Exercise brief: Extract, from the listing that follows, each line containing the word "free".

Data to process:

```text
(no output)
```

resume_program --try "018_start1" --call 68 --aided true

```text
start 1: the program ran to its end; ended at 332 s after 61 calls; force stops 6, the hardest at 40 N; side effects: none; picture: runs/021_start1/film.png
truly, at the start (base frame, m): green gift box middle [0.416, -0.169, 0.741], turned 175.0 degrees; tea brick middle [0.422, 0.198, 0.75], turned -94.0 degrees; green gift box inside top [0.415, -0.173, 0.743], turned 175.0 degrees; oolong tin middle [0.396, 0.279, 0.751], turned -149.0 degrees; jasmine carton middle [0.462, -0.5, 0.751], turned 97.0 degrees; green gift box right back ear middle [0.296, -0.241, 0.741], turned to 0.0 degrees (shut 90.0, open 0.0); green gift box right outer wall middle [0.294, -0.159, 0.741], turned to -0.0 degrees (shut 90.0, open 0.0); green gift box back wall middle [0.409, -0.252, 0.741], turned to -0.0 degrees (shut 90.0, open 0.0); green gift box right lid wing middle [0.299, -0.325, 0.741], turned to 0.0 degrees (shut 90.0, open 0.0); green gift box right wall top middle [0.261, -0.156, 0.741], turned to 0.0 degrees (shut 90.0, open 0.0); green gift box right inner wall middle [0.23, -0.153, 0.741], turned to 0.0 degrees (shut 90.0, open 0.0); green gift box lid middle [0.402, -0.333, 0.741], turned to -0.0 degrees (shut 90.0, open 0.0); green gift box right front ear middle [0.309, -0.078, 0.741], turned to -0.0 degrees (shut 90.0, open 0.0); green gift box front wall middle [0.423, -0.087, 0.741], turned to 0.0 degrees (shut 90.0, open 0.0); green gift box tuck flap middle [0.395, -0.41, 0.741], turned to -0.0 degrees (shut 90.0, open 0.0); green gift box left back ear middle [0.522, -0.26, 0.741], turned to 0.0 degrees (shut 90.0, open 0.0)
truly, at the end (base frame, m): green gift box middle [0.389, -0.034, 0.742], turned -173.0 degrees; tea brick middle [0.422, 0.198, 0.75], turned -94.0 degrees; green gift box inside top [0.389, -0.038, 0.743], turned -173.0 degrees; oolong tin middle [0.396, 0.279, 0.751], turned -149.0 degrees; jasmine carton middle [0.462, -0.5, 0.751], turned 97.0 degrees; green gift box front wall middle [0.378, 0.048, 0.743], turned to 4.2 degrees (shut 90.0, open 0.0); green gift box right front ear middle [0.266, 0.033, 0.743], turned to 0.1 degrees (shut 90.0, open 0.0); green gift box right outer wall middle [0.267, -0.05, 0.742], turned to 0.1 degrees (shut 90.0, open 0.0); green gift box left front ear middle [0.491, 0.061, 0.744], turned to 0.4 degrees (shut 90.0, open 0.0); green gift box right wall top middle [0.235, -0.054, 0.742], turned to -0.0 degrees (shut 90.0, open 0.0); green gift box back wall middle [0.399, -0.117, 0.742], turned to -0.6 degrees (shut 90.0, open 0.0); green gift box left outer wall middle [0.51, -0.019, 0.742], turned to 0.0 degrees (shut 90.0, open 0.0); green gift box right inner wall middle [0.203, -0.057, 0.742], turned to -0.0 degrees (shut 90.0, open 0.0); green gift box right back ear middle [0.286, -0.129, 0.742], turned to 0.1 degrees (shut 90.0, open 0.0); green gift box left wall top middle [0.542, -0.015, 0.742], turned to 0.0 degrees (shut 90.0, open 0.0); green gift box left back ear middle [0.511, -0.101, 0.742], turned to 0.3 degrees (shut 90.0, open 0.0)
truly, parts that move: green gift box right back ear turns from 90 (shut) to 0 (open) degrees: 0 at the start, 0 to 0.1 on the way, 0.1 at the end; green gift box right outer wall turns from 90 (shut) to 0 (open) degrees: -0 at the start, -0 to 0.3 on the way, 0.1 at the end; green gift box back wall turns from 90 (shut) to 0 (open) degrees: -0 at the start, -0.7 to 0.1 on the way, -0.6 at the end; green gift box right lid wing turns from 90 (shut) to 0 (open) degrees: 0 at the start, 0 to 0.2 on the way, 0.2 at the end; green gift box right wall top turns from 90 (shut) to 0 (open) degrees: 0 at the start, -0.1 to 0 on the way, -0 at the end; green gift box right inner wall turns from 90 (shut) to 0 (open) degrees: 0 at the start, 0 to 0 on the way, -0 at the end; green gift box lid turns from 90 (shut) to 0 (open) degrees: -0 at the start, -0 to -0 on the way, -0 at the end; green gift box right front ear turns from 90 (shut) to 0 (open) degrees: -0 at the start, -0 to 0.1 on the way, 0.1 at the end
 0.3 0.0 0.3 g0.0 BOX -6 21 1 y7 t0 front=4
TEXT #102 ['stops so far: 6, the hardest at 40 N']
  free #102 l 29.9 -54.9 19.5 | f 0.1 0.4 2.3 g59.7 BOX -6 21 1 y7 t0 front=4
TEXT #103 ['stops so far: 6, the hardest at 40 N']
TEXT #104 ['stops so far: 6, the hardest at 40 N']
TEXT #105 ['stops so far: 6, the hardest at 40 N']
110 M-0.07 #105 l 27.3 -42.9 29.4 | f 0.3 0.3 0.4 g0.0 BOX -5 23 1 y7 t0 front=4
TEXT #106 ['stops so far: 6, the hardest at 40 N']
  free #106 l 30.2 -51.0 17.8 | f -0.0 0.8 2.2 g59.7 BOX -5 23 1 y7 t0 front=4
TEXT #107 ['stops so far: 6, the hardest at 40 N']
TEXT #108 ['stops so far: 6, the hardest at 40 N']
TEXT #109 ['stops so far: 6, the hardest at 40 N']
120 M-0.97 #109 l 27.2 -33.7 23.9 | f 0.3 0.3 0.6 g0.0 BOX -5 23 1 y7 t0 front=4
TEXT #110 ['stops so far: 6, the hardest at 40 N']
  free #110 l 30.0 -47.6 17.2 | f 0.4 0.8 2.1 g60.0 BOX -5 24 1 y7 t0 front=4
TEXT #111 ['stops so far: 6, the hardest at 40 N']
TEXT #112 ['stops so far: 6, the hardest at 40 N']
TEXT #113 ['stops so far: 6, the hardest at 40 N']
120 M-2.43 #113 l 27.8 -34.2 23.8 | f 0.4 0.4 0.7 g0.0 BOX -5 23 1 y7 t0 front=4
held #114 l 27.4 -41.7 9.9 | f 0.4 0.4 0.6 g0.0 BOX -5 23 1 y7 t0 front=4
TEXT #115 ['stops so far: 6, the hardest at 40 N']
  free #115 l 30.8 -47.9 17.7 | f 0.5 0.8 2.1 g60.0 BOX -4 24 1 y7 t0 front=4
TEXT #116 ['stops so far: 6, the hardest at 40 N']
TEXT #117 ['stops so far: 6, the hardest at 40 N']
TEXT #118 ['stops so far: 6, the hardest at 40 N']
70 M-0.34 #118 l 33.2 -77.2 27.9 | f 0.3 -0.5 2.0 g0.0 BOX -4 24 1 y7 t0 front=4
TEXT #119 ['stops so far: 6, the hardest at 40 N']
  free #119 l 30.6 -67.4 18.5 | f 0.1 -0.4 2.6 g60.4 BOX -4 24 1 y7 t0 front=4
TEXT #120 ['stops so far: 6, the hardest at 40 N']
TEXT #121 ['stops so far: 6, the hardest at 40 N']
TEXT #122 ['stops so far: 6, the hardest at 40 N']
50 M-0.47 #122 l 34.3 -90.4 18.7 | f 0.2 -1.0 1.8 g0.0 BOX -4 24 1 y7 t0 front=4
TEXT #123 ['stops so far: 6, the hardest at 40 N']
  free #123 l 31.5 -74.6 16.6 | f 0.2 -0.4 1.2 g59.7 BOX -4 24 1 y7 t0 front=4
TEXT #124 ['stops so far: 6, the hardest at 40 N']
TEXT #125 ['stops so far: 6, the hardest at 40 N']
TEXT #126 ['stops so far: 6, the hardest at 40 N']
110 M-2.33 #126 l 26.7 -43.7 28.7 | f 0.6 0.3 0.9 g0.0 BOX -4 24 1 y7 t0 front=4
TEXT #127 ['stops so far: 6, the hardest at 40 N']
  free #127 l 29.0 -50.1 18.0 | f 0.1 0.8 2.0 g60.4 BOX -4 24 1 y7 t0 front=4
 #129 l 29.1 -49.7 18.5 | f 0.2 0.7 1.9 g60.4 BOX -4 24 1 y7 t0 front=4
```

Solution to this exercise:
  free #102 l 29.9 -54.9 19.5 | f 0.1 0.4 2.3 g59.7 BOX -6 21 1 y7 t0 front=4
  free #106 l 30.2 -51.0 17.8 | f -0.0 0.8 2.2 g59.7 BOX -5 23 1 y7 t0 front=4
  free #110 l 30.0 -47.6 17.2 | f 0.4 0.8 2.1 g60.0 BOX -5 24 1 y7 t0 front=4
  free #115 l 30.8 -47.9 17.7 | f 0.5 0.8 2.1 g60.0 BOX -4 24 1 y7 t0 front=4
  free #119 l 30.6 -67.4 18.5 | f 0.1 -0.4 2.6 g60.4 BOX -4 24 1 y7 t0 front=4
  free #123 l 31.5 -74.6 16.6 | f 0.2 -0.4 1.2 g59.7 BOX -4 24 1 y7 t0 front=4
  free #127 l 29.0 -50.1 18.0 | f 0.1 0.8 2.0 g60.4 BOX -4 24 1 y7 t0 front=4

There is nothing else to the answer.